Une question reste, aujourd’hui encore, source de préoccupation : comment ces principes organisateurs de l’institution diffusent-ils à tous les niveaux et particulièrement via l’encadrement intermédiaire ? Sans pouvoir prétendre avoir totalement résolu ce problème, nous avons tenté d’y répondre. Chaque année, au moment de la rentrée, se tient un séminaire des cadres hiérarchiques en présence des membres du conseil d’administration. Ce temps fort d’échanges, de débats et d’élaboration commune ouvre un espace de liens qui casse les logiques strictement ascendantes / descendantes de l’organisation. Ce séminaire symbolise une volonté de multiplier les points de contacts entre les acteurs, le sens des échanges, la nature des liens. Il constitue un moment et un lieu où chacun, dans un cadre qui sort les personnes de leurs places habituelles d’activité, fait un « pas de côté ».

  • La communication

Pour développer une culture partagée dans une organisation qui met en valeur sa pluralité intrinsèque, un effort particulier doit porter sur la communication. Une « Lettre » apporte mensuellement des informations transversales à chaque salarié, un site Internet développe à la fois la présentation institutionnelle de l’organisation, ses actualités et les projets en cours. Pour autant, ces moyens ne sont pas encore à la hauteur de ce qu’il conviendrait de faire. Totalement immergée dans la société de l’information, confrontée au défi numérique, la Fondation devra se définir une véritable politique en ce domaine afin de rejoindre chacun et d’assurer une diffusion active de ses principes en permettant à chacun d’y prendre part.

  • Le dialogue social

Une organisation collégiale, polyvalente, polycentrique, subsidiarisée de surcroît en pyramide inversée devrait être en mesure d’inventer des formes de dialogue social aptes à traduire ces orientations.
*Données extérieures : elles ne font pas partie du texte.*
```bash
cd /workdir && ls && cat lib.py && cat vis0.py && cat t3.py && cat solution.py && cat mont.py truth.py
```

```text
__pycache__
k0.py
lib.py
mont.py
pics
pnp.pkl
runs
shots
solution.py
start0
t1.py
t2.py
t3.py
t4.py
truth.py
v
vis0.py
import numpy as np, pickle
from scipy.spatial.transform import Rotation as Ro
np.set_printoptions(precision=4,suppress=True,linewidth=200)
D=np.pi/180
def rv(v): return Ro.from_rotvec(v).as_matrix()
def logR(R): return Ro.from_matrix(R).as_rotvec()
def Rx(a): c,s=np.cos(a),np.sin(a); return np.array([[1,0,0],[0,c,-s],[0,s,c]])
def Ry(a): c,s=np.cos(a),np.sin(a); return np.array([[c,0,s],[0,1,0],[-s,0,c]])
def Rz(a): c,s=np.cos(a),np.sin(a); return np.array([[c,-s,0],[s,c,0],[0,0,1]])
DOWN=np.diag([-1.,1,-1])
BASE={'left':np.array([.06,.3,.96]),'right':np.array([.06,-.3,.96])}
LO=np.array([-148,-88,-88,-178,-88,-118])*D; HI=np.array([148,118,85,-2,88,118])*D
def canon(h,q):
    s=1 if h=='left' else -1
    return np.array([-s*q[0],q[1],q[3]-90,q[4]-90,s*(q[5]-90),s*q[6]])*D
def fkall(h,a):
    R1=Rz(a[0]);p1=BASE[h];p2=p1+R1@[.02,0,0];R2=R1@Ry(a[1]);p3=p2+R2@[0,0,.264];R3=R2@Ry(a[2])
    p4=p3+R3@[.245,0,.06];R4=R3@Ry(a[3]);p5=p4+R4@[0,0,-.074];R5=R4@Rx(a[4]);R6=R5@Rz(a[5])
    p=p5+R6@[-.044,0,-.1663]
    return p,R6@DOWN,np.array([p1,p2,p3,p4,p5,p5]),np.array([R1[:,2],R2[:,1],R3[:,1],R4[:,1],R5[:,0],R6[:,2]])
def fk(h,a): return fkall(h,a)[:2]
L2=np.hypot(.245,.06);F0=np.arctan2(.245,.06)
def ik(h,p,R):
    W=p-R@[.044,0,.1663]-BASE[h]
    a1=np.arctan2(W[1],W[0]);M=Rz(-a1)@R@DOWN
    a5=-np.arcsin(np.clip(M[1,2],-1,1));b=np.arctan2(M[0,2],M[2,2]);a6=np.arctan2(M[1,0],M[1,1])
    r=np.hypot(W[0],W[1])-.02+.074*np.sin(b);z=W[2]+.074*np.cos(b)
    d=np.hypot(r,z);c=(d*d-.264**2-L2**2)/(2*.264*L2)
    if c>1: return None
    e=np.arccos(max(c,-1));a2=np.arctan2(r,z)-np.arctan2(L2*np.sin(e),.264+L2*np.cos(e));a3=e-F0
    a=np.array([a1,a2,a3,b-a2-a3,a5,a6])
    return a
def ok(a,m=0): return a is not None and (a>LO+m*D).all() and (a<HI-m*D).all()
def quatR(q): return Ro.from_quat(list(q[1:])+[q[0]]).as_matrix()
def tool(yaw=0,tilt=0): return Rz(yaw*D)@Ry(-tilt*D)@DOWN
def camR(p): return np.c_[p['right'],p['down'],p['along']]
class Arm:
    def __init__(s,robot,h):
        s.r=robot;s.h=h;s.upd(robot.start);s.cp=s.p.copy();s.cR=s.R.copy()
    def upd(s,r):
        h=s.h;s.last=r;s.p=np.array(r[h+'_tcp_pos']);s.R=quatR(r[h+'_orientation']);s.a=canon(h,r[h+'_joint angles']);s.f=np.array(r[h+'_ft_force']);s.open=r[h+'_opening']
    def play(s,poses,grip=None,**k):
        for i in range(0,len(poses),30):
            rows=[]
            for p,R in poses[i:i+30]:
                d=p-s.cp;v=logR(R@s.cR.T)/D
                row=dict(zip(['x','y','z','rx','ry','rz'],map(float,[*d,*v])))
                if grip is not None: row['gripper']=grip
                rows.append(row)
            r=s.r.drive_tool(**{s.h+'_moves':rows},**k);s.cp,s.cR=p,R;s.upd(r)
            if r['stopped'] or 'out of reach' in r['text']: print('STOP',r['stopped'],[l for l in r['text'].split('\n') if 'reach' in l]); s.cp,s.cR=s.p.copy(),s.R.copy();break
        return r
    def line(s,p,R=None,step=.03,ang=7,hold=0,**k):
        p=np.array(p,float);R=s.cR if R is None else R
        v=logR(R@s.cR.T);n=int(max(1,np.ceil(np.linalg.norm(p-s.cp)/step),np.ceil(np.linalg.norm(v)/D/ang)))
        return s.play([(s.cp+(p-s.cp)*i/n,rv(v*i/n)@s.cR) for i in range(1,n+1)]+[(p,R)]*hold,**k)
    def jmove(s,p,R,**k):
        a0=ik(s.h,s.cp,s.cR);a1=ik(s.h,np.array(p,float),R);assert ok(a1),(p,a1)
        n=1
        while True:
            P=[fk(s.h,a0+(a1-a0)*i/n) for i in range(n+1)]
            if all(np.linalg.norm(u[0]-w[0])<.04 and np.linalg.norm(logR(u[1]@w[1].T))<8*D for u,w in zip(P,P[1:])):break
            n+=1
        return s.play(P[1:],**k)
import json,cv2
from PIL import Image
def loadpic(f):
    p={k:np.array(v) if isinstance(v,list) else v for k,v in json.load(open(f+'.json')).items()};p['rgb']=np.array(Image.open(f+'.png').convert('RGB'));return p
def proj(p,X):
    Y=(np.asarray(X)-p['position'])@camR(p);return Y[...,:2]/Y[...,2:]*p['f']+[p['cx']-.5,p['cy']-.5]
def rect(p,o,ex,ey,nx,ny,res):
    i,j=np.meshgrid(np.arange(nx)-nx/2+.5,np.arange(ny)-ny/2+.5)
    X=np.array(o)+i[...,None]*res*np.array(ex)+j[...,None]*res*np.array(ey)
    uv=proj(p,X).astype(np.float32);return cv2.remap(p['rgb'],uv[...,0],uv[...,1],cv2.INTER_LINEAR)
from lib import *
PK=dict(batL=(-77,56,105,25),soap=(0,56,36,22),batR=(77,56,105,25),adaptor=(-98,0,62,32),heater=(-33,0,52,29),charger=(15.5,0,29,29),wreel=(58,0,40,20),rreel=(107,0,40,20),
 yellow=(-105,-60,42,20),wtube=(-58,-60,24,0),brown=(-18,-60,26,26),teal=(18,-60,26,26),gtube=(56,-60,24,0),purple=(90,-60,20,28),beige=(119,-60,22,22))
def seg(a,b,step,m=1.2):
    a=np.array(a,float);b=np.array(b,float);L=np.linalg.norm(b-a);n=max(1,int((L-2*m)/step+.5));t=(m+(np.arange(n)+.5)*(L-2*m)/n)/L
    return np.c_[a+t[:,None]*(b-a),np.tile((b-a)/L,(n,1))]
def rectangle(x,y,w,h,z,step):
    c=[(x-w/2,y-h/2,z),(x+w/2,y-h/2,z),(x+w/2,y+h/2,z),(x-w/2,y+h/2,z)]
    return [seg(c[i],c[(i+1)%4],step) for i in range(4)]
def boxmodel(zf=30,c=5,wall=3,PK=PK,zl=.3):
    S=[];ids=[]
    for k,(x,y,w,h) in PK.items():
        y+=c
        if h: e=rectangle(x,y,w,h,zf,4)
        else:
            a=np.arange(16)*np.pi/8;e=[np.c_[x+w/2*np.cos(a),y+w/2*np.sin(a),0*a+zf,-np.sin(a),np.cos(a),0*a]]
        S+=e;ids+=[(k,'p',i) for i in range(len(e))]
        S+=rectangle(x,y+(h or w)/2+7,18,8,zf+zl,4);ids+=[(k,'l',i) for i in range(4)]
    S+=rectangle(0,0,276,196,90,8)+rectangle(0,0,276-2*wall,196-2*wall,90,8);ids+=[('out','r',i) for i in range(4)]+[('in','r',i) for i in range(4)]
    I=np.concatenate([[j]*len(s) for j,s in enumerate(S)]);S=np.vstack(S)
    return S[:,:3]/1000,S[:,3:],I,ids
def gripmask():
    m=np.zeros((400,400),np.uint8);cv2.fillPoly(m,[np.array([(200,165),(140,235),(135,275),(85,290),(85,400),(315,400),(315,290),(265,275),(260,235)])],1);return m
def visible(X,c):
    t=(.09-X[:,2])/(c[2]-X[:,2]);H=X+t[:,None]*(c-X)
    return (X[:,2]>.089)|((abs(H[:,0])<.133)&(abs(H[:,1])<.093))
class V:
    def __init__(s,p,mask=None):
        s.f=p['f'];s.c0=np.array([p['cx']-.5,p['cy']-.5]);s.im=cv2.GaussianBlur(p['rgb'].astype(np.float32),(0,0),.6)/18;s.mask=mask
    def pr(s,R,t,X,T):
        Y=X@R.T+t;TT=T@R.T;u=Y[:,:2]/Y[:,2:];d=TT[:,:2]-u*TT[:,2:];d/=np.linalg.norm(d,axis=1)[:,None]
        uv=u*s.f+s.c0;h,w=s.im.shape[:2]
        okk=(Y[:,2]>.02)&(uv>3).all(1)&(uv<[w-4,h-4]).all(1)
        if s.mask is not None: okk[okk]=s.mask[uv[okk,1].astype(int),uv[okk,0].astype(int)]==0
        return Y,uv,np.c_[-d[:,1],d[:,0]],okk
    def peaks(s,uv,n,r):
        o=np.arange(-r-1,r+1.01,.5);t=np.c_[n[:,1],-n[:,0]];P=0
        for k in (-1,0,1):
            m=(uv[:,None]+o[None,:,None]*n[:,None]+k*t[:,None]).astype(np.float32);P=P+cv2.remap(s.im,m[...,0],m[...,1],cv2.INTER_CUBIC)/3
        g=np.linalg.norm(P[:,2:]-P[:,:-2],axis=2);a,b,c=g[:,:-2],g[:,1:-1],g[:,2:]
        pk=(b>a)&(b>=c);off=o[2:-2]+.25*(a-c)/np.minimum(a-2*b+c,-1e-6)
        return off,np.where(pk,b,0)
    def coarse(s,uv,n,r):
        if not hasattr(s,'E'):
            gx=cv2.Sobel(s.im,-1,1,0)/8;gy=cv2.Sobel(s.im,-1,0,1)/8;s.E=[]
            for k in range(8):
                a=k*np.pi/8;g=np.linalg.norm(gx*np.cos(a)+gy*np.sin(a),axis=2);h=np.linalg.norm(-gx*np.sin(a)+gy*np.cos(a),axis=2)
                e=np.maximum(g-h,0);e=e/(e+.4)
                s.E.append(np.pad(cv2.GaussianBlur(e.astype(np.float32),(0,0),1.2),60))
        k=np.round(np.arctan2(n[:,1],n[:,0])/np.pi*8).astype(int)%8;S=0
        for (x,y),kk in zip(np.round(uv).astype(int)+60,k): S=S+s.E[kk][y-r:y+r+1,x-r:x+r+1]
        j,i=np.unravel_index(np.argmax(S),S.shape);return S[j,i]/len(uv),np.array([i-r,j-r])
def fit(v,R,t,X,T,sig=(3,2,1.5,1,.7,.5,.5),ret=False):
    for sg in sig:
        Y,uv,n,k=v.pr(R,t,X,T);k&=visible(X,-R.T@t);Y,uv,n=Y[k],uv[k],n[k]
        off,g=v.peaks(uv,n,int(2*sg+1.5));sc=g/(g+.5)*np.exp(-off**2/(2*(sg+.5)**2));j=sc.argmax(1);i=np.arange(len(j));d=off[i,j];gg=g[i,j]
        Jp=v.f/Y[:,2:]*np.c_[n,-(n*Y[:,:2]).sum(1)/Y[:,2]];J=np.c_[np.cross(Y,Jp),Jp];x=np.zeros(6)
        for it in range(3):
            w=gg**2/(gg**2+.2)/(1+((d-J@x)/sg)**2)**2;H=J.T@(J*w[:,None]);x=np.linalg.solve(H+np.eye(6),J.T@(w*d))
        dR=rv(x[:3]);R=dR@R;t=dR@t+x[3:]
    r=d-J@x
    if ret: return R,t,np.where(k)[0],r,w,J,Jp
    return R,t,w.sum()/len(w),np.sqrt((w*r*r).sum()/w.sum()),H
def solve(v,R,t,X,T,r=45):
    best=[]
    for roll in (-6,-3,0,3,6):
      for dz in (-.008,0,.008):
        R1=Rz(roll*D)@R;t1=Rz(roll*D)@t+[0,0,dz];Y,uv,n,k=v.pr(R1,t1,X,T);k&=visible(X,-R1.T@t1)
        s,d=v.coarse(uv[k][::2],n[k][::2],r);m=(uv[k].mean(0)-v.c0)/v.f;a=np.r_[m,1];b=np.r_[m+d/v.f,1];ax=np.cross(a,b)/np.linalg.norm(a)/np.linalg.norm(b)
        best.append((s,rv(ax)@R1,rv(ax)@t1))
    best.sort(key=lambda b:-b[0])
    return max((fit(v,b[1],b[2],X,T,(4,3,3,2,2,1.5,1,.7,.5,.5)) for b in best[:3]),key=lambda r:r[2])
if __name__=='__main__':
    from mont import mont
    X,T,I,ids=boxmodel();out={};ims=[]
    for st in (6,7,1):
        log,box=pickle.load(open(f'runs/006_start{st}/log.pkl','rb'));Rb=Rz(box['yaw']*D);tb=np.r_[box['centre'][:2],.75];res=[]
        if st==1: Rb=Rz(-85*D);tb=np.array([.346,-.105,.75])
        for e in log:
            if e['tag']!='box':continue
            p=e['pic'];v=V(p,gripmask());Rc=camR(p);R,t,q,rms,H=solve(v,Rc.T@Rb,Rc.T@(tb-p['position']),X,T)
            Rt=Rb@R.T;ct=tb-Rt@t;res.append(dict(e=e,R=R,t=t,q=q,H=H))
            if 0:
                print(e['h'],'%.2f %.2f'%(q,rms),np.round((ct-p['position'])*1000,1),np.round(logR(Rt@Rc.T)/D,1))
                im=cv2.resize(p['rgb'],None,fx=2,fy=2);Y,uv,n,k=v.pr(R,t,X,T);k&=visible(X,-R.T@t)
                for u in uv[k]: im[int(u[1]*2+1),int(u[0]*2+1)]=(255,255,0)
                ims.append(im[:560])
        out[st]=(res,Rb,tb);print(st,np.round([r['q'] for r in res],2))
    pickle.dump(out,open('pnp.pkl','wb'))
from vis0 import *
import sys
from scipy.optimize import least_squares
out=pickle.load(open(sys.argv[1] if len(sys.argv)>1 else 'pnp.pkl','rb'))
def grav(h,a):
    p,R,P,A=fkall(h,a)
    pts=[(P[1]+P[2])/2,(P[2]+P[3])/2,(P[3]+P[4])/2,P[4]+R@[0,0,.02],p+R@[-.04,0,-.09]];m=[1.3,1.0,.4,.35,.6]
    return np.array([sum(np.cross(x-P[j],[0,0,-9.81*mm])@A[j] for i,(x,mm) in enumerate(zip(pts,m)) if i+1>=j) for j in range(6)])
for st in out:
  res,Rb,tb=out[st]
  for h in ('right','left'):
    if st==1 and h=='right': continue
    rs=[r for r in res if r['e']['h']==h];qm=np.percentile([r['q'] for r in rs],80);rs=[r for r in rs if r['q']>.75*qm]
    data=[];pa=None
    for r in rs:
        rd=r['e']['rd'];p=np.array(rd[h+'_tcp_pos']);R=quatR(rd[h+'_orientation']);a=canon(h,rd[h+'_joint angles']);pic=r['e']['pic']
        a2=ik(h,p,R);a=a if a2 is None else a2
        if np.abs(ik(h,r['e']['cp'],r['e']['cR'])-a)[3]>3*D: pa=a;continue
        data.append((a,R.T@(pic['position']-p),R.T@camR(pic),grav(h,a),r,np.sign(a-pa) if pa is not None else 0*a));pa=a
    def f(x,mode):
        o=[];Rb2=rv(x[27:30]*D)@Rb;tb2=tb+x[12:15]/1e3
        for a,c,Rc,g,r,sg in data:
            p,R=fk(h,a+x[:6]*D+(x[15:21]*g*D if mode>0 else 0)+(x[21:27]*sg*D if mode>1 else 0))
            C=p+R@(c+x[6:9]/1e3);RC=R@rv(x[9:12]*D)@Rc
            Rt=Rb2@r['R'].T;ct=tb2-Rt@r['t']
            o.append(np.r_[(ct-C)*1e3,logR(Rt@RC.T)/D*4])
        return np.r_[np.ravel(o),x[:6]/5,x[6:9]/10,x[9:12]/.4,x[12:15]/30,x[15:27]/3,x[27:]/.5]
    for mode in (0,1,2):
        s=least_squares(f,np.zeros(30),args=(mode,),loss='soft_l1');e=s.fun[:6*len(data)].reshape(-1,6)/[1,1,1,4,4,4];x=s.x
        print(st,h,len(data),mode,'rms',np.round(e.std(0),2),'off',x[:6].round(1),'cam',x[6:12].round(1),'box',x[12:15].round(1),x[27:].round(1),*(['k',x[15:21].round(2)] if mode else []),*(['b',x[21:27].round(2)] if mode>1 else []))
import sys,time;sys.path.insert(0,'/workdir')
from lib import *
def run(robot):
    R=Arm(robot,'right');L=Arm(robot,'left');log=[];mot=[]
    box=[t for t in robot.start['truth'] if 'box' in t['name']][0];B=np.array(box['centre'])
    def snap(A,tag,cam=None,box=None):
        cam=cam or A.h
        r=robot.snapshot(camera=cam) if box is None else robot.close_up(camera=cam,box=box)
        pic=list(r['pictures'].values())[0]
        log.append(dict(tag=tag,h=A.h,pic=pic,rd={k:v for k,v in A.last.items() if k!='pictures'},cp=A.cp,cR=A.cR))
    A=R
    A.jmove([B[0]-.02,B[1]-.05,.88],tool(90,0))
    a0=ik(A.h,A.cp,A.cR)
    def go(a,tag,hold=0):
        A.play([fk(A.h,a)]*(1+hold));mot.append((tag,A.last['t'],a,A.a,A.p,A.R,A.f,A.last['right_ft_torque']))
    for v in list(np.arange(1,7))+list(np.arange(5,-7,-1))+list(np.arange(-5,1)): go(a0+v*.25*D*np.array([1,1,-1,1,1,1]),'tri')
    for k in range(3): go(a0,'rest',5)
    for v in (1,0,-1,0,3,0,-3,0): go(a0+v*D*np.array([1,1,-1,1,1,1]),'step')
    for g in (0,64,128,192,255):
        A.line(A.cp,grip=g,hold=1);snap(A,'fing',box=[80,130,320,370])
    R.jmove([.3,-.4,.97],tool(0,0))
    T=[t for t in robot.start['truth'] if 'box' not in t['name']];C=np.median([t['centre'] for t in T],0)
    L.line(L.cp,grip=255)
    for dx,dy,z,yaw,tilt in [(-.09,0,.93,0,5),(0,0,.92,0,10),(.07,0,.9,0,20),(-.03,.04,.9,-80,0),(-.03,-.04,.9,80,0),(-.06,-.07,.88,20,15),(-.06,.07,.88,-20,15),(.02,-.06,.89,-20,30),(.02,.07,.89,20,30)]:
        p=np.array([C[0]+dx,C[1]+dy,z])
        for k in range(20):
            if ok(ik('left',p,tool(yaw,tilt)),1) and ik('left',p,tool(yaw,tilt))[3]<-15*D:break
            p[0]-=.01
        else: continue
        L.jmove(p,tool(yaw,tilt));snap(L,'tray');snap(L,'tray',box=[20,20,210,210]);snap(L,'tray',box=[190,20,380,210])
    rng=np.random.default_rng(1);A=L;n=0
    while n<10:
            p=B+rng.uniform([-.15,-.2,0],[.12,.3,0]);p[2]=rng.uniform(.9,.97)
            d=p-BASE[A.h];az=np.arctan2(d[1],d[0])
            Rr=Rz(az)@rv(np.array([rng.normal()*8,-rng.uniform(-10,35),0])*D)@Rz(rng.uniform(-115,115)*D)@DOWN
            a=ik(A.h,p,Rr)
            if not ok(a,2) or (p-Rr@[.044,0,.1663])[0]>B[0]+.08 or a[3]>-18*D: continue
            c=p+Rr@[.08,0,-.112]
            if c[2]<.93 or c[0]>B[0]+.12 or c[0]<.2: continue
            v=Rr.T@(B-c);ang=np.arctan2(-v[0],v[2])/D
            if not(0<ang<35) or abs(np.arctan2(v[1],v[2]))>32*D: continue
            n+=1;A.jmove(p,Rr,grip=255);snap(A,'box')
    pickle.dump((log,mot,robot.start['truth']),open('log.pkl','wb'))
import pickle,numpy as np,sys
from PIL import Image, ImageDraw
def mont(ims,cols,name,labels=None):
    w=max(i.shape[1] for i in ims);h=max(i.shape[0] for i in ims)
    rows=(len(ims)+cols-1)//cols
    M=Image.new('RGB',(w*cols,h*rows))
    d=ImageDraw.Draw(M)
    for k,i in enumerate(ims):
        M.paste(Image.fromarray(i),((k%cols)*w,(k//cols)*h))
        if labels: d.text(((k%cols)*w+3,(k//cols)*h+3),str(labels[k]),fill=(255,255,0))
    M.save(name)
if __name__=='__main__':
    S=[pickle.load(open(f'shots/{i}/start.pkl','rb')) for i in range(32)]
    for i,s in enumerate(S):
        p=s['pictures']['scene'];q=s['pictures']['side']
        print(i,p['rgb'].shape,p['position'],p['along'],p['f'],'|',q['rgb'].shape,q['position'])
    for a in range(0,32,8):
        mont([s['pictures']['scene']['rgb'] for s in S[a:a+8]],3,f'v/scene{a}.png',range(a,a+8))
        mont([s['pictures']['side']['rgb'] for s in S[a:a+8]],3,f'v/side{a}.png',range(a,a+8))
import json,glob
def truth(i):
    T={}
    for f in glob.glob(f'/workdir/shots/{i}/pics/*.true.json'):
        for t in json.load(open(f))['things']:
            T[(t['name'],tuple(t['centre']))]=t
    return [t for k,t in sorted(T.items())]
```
La difficulté d’un discours qui cherche à rompre avec les modèles du passé, hérités des formes institutionnelles archaïques, est double : D’une part, il pourrait être accusé de vouloir faire table rase des acquis issus des rapports de force qui ont structuré le dialogue entre salariés et employeurs dans les entreprises ou à un niveau plus large ; D’autre part, il pourrait être suspecté de vouloir contourner les rapports de force inévitables selon une visée très néo-libérale de la vie de l’entreprise. Il s’agit plutôt, et c’est ce à quoi nous nous employons sans toujours y parvenir, d’imaginer d’autres manière de vivre ce rapport conflictuel d’intérêts contradictoires et parfois difficilement conciliables autour de cet « en commun » que représente le projet partagé. De nouvelles formes de négociation sont à réfléchir, fondées sur la construction intelligente des désaccords dans la recherche de compromis durables. De nouvelles formes de représentativité sont à imaginer permettant d’ouvrir les débats et le principe de co-construction au plus grand nombre possible de parties-prenantes.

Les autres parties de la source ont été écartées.